Pengobatan yang diterima secara luas ini (transfusi tukar) harus
diulangi sesering yang diperlukan untuk mempertahankan kadar bilirubin
indirek dalam serum di bawah kadar yang tercatat pada tabel. Ada
berbagai faktor yang dapat mengubah kriteria ini ke arah yang sebaliknya,
namun bergantung pada individu penderita. Munculnya tanda-tanda klinis
yang memberi kesan ensefalopati biliaris (kern icterus) merupakan
indikasi untuk melakukan transfusi tukar pada kadar bilirubin serum
berapapun. Bayi cukup bulan yang sehat dengan ikterus fisiologis atau
akibat ASI, dapat mentoleransi kadar bilirubin sedikit lebih tinggi dari 25
mg/dL tanpa tampak sakit, sedangkan bayi prematur yang sakit dapat
mengalami ikterus pada kadar bilirubin yang sangat rendah.

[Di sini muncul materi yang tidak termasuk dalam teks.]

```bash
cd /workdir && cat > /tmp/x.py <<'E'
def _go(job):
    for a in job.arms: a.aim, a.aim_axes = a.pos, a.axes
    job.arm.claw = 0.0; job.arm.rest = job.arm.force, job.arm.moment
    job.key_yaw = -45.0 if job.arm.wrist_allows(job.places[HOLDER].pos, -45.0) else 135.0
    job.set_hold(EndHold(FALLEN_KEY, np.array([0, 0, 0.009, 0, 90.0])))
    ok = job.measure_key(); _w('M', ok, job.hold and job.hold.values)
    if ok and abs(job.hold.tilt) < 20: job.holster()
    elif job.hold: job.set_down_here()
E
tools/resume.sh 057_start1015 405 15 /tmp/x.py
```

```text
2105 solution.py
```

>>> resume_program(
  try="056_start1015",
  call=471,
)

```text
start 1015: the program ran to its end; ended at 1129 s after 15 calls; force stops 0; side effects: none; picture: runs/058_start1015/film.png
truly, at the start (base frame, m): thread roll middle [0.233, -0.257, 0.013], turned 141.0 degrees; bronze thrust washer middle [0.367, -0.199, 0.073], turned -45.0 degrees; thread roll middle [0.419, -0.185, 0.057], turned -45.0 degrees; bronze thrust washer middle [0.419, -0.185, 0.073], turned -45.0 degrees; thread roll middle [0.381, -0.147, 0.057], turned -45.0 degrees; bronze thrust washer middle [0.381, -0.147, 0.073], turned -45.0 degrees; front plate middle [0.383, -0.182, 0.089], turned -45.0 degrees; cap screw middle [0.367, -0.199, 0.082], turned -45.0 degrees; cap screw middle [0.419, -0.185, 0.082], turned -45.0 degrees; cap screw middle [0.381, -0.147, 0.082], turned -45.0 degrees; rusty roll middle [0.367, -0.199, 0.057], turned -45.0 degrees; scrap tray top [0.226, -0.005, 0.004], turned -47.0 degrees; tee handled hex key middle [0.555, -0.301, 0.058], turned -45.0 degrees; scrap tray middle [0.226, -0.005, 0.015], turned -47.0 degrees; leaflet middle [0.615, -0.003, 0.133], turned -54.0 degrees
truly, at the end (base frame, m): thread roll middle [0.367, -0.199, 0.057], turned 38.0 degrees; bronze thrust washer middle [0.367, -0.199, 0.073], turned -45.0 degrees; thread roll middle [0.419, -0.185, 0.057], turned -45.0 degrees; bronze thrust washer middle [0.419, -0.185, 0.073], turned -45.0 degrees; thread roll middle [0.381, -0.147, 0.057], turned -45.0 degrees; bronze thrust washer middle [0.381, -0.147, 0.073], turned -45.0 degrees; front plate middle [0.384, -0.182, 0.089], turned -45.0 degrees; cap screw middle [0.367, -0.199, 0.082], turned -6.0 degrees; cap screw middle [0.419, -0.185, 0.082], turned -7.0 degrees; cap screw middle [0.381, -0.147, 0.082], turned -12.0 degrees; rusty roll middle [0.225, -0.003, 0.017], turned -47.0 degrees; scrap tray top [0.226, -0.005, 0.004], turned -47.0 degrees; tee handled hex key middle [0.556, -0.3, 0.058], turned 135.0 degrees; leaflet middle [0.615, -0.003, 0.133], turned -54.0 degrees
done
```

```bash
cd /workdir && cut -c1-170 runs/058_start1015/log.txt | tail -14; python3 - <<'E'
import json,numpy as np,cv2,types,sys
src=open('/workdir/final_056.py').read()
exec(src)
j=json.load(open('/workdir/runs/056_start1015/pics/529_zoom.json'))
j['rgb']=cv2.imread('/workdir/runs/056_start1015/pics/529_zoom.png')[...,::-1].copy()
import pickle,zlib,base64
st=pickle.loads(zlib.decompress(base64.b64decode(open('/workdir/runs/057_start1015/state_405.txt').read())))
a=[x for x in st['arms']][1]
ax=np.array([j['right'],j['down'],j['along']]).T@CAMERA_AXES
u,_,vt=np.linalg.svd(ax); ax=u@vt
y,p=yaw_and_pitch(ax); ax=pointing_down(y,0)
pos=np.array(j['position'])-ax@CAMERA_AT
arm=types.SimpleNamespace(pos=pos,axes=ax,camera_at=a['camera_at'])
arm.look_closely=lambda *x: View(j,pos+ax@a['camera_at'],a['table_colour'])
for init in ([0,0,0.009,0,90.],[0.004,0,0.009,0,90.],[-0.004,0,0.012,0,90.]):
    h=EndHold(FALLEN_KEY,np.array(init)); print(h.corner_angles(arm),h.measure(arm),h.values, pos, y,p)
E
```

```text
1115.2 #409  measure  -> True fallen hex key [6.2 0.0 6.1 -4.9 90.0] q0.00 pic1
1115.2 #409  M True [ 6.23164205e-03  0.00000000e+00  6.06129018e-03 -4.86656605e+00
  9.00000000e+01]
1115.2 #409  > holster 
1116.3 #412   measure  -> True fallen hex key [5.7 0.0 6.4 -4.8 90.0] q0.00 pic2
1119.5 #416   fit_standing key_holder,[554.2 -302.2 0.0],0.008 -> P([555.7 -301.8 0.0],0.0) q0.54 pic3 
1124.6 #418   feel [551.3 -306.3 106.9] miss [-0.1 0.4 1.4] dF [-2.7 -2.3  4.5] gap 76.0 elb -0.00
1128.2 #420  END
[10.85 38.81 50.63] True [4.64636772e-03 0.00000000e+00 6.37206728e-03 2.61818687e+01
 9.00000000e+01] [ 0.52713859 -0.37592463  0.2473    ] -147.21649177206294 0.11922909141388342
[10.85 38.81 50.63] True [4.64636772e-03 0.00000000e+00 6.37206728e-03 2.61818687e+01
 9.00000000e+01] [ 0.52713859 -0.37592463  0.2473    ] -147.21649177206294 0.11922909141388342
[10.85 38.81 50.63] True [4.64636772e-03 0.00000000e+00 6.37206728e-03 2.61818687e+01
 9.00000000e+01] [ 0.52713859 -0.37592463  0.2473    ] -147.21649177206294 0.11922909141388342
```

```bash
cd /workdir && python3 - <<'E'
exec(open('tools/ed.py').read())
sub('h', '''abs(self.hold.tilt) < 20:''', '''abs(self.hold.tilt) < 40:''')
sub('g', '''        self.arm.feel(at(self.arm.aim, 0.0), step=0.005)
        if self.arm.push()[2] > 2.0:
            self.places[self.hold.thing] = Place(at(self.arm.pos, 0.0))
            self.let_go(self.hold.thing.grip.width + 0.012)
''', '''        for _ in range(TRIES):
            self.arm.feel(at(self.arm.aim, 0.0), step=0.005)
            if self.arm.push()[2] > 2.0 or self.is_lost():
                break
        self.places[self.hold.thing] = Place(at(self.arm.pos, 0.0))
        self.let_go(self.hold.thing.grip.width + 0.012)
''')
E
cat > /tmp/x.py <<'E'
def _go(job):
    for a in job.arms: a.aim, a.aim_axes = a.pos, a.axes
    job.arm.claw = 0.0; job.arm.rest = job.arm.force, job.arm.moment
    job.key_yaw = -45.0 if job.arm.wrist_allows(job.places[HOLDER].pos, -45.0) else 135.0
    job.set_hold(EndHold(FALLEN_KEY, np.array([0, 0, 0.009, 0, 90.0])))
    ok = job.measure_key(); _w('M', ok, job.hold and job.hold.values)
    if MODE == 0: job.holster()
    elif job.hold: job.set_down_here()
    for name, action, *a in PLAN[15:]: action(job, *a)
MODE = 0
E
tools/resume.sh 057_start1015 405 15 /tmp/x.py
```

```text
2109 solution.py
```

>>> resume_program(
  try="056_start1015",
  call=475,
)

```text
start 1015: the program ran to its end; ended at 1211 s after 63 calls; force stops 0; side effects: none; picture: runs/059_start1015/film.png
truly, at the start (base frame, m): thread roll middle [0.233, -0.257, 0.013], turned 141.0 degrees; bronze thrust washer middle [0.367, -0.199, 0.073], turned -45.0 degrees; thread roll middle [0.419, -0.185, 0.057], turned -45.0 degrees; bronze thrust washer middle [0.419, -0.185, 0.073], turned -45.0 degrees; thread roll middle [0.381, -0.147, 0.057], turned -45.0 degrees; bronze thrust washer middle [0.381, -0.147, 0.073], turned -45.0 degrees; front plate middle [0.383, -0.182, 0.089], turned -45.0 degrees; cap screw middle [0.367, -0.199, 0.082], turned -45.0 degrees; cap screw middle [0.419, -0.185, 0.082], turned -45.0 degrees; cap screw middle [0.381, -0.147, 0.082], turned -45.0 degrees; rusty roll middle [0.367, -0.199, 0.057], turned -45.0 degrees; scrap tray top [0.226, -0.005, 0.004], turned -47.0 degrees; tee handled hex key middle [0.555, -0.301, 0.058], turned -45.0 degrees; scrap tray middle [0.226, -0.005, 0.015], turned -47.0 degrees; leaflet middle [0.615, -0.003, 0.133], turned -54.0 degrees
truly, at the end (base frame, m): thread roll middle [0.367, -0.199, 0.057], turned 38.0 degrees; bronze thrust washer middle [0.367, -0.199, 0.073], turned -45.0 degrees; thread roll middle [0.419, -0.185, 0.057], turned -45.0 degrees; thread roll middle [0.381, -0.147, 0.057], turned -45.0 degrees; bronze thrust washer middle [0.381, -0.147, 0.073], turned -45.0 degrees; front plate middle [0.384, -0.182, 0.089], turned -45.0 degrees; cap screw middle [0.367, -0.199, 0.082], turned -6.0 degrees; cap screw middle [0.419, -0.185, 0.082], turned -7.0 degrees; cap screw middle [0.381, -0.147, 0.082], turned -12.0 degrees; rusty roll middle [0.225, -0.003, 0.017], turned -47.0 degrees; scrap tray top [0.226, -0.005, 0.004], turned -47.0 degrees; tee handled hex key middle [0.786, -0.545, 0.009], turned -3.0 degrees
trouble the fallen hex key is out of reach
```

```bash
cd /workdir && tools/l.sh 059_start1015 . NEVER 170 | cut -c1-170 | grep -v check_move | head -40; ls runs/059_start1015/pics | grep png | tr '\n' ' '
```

Kadar yang
mendekati perkiraan kritis pada setiap bayi dapat merupakan indikasi
untuk transfusi tukar semasa usia 1 atau 2 hari ketika kenaikan yang lebih
lanjut diantisipasi, tetapi bukan pada hari ke-4 pada bayi cukup bulan atau
pada hari ke-7 pada bayi prematur, ketika penurunan yang terjadi segera
bisa diantisipasi saat mekanisme konjugasi hati menjadi lebih efektif.

7. Referensi

http://www.juliathomson.co.uk/guidelines/other-guidelines/neonatal-
jaundice/bhutanis-nomogram diunduh tanggal 13 November 2017.